“Get the water vase filled, wipe it down again, and pull the glasses from the freezer.”
“Yes chef!” He disappeared into the back.
I moved to my last work for the day. Charcuterie. Expensive cheeses made in-house; delicate, organic fruits from our hydroponic gardens in sculpted shapes like birds. Artfully scattered vanilla-infused sugar over the fruit, and crystalline sea salt flakes over the cheese. Peppercorns sprinkled across the exotic wood board like smooth rocks at the bottom of a stream, not to eat, but to hint at class and excess. And in the center, a tiny cup of caviar with a spoon, artfully enameled with actual pearl. Everything was carefully placed to maximize artistic and flavor ratios, color contrasts, any tactic that could be considered gourmet, I used it for something that should have been as simple as a cheese and fruit board.
But now, it was almost perfect.
Again, only for my standards. Anxiety pumped through me as I wondered what I could possibly do to improve this in the five minutes I had left.
One of the executives assistant popped his head through the double doors and yelled, panicking, to catch my attention. Almost as if we were an actual restaurant now. “Miss Jung Hwa! He’s here! He’s in the building! You need to come right now!”
I choked, looking at the tray, thinking I needed more peppercorns, or maybe some whole anise, “I haven’t finished the plate ye—"
“No time! Follow me!” The executive assistant disappeared, and I strode out, confused, walking as fast as I could after him.
“What’s going on? Everything’s almost ready, I need just a little more time to—"
“They want you in the conference room,” the assistant said breathlessly ahead of me, walking as fast as he could, tablet in hand.
Huh?
They wanted me in the conference room?
“Everything counts right now,” he said, walking, adjusting the designer glasses that were falling down his nose. “They want somebody in the room who can speak the language. You know, talk about food. You can do that, right?”
“Why wasn’t I warned about this?” I asked, almost yelling with panic.
“The chairman just ordered it!” The assistant slowed down, just barely pulling a napkin from his pocket and dabbing at his sweating, nervous face. “He’s… he’s not really, uh, thinking about the most conventional way to—” he cleared his throat mid-breath, readjusting his thought process as if somebody were listening in. He outlined between gasps, “the chairman is a genius, and he’s willing to make a risky move here if it means making the difference. So, you need to make sure that if there’s any talk of, you know, food, that you can handle that kind of stuff.”
“I thought the executives were going to handle the food talk!”
“No, just the business,” he squeaked nervously. “They don’t know a lot about food. Not that they don’t know about anything when it comes to food, I mean, they’re professionals! But, I mean, they just want you there, just in case. Good move by the chairman, in my opinion.”

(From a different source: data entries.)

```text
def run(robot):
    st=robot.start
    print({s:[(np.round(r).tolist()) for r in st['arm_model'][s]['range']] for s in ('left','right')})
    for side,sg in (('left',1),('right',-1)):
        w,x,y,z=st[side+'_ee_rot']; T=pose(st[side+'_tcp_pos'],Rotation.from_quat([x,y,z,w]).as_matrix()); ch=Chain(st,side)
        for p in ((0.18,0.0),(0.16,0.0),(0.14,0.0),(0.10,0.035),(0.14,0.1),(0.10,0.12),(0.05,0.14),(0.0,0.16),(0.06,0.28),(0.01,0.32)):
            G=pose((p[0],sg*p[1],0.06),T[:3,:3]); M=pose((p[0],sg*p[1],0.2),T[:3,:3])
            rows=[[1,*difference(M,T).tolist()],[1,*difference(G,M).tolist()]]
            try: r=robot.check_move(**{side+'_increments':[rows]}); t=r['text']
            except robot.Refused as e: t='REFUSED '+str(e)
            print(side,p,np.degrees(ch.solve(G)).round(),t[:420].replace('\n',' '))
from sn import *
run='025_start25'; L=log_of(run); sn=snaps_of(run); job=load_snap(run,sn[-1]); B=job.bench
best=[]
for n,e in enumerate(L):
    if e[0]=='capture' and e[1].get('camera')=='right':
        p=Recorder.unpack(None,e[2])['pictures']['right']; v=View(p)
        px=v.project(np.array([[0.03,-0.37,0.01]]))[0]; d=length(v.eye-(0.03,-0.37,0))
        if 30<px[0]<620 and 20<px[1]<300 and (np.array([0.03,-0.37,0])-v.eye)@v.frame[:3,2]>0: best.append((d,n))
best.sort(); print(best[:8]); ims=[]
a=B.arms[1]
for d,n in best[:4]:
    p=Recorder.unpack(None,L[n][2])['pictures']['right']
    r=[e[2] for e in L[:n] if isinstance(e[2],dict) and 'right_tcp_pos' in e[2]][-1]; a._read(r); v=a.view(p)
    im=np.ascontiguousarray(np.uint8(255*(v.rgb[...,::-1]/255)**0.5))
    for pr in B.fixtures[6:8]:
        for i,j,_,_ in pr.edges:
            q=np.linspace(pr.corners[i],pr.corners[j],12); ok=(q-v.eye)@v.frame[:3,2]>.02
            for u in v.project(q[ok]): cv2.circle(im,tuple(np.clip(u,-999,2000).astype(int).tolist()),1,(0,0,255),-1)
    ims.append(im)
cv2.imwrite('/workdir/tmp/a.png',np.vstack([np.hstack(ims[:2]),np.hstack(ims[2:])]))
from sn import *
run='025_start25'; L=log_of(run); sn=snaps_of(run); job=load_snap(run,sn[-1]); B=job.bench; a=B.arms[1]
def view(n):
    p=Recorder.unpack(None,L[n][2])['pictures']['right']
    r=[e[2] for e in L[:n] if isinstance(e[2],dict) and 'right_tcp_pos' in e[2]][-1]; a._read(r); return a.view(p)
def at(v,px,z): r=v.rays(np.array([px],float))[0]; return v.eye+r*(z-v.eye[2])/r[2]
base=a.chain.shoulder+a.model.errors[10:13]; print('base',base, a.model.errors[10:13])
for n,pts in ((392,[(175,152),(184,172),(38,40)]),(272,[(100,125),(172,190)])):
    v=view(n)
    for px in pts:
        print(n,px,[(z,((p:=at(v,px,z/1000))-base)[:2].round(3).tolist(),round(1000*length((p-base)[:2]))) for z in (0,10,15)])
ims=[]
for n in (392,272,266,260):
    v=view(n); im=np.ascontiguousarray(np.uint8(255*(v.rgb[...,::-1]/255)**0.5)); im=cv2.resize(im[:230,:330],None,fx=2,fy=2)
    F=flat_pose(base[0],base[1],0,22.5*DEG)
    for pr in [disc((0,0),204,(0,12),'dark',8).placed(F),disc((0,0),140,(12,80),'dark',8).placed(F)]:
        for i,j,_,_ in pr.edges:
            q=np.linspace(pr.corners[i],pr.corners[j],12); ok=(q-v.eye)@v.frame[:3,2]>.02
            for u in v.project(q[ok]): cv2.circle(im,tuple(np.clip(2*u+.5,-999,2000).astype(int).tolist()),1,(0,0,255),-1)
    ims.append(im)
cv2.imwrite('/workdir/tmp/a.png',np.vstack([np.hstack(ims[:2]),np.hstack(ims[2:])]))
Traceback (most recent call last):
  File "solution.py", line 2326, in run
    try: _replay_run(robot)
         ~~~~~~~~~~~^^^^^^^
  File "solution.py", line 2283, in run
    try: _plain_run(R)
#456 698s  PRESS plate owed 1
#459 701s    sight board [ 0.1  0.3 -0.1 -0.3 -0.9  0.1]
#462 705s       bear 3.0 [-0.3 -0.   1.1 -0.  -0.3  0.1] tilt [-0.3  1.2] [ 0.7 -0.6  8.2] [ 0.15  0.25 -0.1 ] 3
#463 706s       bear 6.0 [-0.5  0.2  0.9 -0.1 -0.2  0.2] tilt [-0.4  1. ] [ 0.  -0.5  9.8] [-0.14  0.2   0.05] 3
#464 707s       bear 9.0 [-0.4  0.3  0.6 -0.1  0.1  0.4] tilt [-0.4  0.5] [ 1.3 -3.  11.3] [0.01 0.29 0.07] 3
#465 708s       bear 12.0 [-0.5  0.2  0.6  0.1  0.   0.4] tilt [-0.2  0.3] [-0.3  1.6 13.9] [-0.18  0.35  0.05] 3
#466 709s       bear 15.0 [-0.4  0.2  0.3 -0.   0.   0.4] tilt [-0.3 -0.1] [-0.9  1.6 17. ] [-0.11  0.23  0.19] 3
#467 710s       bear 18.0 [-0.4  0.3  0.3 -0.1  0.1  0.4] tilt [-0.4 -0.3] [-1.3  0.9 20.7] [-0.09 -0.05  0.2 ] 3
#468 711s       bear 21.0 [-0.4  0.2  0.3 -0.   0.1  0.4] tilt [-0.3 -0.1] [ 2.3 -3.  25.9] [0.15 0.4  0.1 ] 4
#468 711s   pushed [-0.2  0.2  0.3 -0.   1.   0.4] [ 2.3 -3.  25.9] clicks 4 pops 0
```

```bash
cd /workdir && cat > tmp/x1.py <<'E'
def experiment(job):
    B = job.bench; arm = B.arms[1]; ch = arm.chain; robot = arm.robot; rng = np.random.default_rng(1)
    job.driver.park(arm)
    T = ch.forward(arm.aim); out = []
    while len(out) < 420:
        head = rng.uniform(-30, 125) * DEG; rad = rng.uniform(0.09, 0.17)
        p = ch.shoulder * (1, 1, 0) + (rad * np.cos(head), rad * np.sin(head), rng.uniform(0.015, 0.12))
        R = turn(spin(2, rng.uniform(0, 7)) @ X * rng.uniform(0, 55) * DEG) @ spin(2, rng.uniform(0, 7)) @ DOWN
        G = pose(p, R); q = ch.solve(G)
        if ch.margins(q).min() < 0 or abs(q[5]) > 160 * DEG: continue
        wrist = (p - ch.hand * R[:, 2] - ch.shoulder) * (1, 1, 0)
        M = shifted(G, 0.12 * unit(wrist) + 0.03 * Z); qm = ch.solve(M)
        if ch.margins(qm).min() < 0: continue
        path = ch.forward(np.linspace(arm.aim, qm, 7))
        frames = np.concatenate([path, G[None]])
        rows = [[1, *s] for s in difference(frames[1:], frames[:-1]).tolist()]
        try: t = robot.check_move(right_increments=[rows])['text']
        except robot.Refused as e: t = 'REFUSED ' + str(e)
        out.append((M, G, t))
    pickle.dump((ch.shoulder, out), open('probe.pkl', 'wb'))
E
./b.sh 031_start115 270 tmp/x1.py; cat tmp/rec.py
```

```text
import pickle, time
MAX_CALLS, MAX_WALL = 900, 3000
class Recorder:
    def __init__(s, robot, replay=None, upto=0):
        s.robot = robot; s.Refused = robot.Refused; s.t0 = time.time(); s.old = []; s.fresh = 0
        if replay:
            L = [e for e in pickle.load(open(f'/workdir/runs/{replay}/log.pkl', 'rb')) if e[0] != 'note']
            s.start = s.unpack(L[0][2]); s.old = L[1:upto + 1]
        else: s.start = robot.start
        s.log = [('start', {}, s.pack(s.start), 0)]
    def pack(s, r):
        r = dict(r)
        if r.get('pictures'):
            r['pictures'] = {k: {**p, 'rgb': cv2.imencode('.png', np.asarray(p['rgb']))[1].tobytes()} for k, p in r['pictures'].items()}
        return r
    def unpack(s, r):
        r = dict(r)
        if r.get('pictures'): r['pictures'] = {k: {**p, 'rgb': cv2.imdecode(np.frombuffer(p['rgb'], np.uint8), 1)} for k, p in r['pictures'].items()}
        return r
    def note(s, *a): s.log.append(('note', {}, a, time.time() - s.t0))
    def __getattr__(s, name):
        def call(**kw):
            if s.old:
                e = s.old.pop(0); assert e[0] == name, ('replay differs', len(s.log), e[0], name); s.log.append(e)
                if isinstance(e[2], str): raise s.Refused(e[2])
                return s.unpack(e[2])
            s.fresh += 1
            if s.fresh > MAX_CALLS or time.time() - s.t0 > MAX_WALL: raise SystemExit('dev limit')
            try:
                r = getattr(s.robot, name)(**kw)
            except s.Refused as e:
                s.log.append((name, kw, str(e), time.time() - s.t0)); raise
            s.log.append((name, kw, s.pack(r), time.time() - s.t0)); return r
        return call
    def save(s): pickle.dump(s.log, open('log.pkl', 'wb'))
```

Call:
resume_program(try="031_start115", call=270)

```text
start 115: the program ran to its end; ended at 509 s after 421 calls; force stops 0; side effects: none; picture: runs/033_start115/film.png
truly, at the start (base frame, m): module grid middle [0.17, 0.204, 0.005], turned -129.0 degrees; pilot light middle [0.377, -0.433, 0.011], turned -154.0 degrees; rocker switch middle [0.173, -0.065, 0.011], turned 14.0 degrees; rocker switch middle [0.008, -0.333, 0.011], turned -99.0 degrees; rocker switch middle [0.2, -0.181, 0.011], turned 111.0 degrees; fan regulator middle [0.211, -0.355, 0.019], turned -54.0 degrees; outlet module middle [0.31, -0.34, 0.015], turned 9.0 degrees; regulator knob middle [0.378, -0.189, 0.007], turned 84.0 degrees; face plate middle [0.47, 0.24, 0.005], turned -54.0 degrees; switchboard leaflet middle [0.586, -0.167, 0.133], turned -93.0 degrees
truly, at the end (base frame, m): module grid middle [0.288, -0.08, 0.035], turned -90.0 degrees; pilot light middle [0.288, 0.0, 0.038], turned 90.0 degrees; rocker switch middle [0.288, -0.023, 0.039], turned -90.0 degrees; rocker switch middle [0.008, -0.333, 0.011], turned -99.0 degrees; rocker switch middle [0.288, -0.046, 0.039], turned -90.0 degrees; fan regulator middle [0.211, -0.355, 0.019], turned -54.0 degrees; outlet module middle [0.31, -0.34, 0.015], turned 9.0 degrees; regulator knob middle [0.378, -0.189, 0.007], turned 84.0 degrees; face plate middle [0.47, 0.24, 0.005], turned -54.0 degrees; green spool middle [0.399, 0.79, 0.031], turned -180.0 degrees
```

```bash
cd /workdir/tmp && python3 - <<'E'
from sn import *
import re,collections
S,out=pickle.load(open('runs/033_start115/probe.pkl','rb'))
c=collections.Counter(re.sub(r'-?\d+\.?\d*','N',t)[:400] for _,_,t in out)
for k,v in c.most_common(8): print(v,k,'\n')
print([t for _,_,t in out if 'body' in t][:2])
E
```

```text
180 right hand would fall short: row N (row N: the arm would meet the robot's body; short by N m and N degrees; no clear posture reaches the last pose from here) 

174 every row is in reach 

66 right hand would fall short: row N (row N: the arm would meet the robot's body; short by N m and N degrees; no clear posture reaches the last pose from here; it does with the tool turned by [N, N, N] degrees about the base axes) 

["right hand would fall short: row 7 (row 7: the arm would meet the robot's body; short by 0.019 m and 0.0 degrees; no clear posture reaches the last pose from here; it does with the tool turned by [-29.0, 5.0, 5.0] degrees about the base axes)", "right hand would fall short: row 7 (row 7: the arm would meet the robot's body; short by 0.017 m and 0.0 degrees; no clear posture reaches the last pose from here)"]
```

He blinked as if that would help convince him that what he was saying was true, and that it wasn’t a last minute, panicked decision by a corporate executive who was terrified of losing this deal.
We walked faster. The building was like a maze. Every time I thought we were almost to the conference room, it just turned into a new department. Finance. Marketing. Advertising, with the most brilliant drawings and renderings of every possible food plastered across their walls in the first display of color outside of the test kitchen. Then there was the scent lab, where scientists piped the tiniest drops of chemicals into tubes and created blooms of flower scents, puffs of citrus, the mellow comfort of jasmine and vanilla and anything else a person could want.
We finally arrived in front of a door marked as the rear entrance to the conference room. The assistant pulled out another napkin – a clean one, and dabbed at my face, while his other hand somehow managed to pull a comb from his other pocket as he tended to my hair. Almost instantly, the assistant’s tablet chimed. “Oh my god,” he said, freezing, his voice high and tight. “They’re entering the elevator. You need to get inside the conference room, right now.”
“But what about the food?” I asked, trying to keep still as he went back to dabbing at my face and fixing my hair, but three times faster.
“They’ll bring it up and then present it through the front doors when he’s seated,” he said, finishing with me and now trying desperately to move his hair into something more professional, and less wind-blown from all the speed walking. “Get in!”
I sputtered. “What am I supposed to do? I have nothing prepared to talk about with them!”
“No time to explain,” he said, pushing me through the door, gave a series of bows to several of the people inside, careful not to let his hair move out of place, and then slammed the door closed, vanishing.
Now it was just me.
And the five most powerful people in the company.